Columbus-based film wins Silver Telly Award, reveals haunted location
COLUMBUS, Ohio (WCMH) — A central Ohio filmmaking team is celebrating winning a Silver Telly Award for the short period piece “Showdown in Amherst” and the movie's producer has revealed a spooky backstory about the potentially haunted Columbus location where the picture was shot.
In a news release, executive producer and writer Amy Drake shared that the Columbus-based production about renowned American poet Emily Dickinson and her literary mentor, Col. Thomas Wentworth Higginson, was selected for the prestigious honor from over 12,000 entries worldwide.
Directed by Kingsley Lims Nyarko, assistant professor and film chair at the Columbus College of Art and Design, the film delves into the complex and often tense relationship between Dickinson and Higginson. The pair's “historic meeting” is depicted, and Higginson's dismissal of her groundbreaking work as not “real poetry” due to its unconventional rhymes is explored.
Filmed on location at the historic Thurber House in Columbus, the project drew on Columbus-based actors and CCAD students.

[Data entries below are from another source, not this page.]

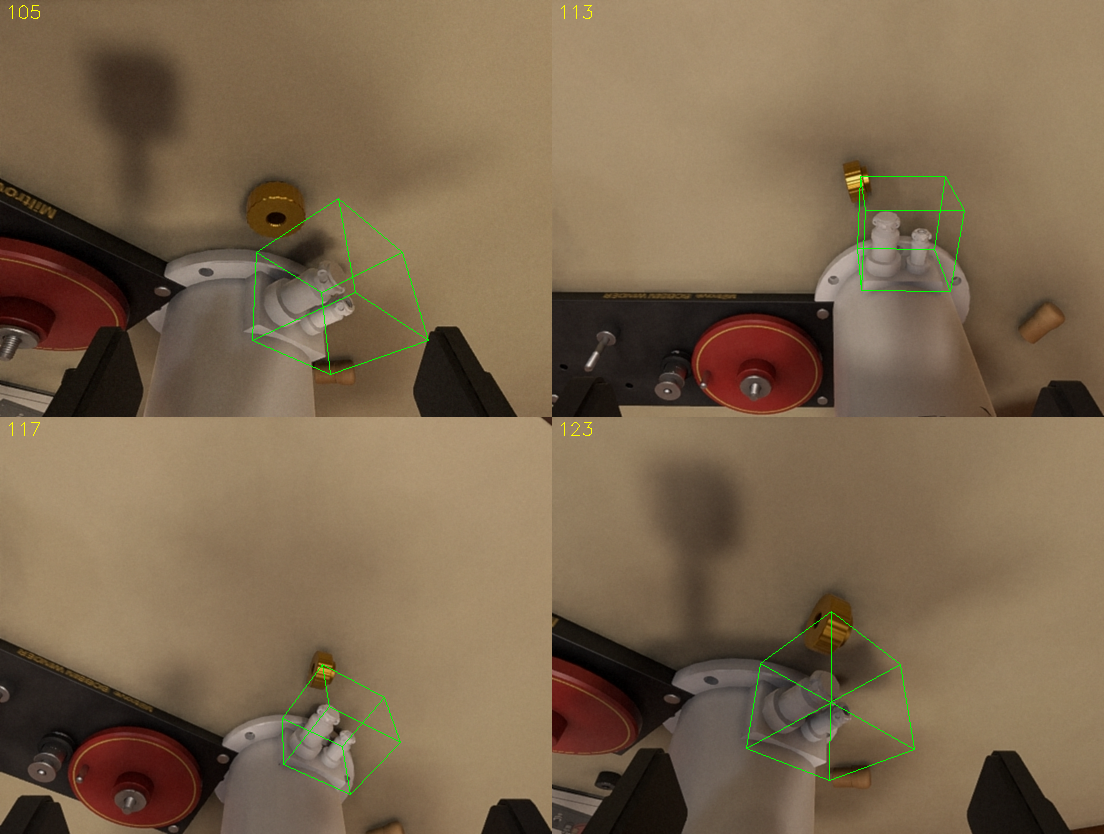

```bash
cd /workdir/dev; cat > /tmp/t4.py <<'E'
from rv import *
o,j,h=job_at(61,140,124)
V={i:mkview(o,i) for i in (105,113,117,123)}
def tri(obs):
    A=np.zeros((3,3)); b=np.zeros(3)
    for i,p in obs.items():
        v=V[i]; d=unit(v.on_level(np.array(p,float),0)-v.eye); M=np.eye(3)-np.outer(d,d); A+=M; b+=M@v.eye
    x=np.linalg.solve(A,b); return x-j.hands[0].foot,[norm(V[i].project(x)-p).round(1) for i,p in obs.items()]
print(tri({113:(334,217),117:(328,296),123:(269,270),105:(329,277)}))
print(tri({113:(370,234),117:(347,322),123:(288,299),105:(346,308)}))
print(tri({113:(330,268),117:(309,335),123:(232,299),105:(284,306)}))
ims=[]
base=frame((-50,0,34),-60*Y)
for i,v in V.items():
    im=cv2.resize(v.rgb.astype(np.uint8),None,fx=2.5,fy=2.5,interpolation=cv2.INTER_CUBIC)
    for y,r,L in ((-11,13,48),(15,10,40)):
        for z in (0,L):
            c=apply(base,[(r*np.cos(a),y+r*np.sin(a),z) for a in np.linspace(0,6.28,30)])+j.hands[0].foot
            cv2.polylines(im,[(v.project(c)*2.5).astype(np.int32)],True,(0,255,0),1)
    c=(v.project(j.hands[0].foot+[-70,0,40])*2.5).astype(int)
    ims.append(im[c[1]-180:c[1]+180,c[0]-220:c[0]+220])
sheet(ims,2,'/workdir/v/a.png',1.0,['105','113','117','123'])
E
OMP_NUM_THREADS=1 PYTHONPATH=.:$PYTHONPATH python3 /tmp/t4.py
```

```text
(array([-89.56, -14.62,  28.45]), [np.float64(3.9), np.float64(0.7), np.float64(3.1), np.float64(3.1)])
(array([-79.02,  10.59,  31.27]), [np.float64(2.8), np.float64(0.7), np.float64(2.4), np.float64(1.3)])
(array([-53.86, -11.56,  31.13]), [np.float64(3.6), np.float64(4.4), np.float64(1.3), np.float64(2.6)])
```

The script, a quarter-finalist in the Sun Vale screenplay competition, was written by Tiana Coreus, a CCAD undergrad.
Drake, whose story inspired the film, related a spine-chilling behind-the-scenes tale via a post on Medium.com, a social publishing platform.
“Choosing the location to shoot the film was easy: Thurber House, the childhood home of humorist writer James Thurber, now a museum, provided the perfect setting,” wrote Drake. “The staff was very accommodating. There was, however, one odd clause in our contract: we were not to taunt the ghost.”
The ghost in question is said to be Thomas Tracy Tress, a Columbus jeweler and previous owner of the home, who reportedly died in a tragic gun accident in the home in 1904.
“Thurber House staff and visitors have since seen a man in the museum wearing old fashioned dress who vanished at a second glance,” noted Drake.
Drake said Tress’s presence “had quite a sense of humor” when subtly making himself known to her.
“We used authentic late 19th century clothes from my personal collection as costumes for the film,” Drake said. “The man’s coat, worn by actor Douglas Fries, had secure buttons when it left my house. During the shoot, one of the buttons fell off. The back of the button was engraved with the name Tress(e), as, I discovered, were all the buttons.”
The Arts professional decided to permanently acknowledge the supernatural manifestation within the production.
“In the film credits, I thanked Mr. Tress for his cooperation,” added Drake. “I believe he just wanted to be remembered and involved.”
“Showdown in Amherst” stars Ohio-based actors Courtney Lucien as Dickinson, Douglas Fries as Higginson, Gaynelle Sloman as Mary, and Amy Drake as Dickinson's sister Lavinia. Director Kingsley Lims Nyarko also served as cinematographer.
Additionally, the film was selected for the Student World Impact Film Festival and was made possible by a grant from the Greater Columbus Arts Council and the support of the Columbus College of Art and Design.
A screening at the Bexley Drexel is tentatively scheduled for Dickinson's birthday anniversary in December. The evening will be devoted to showing the film and other Dickinson-related activities. It is not yet streaming.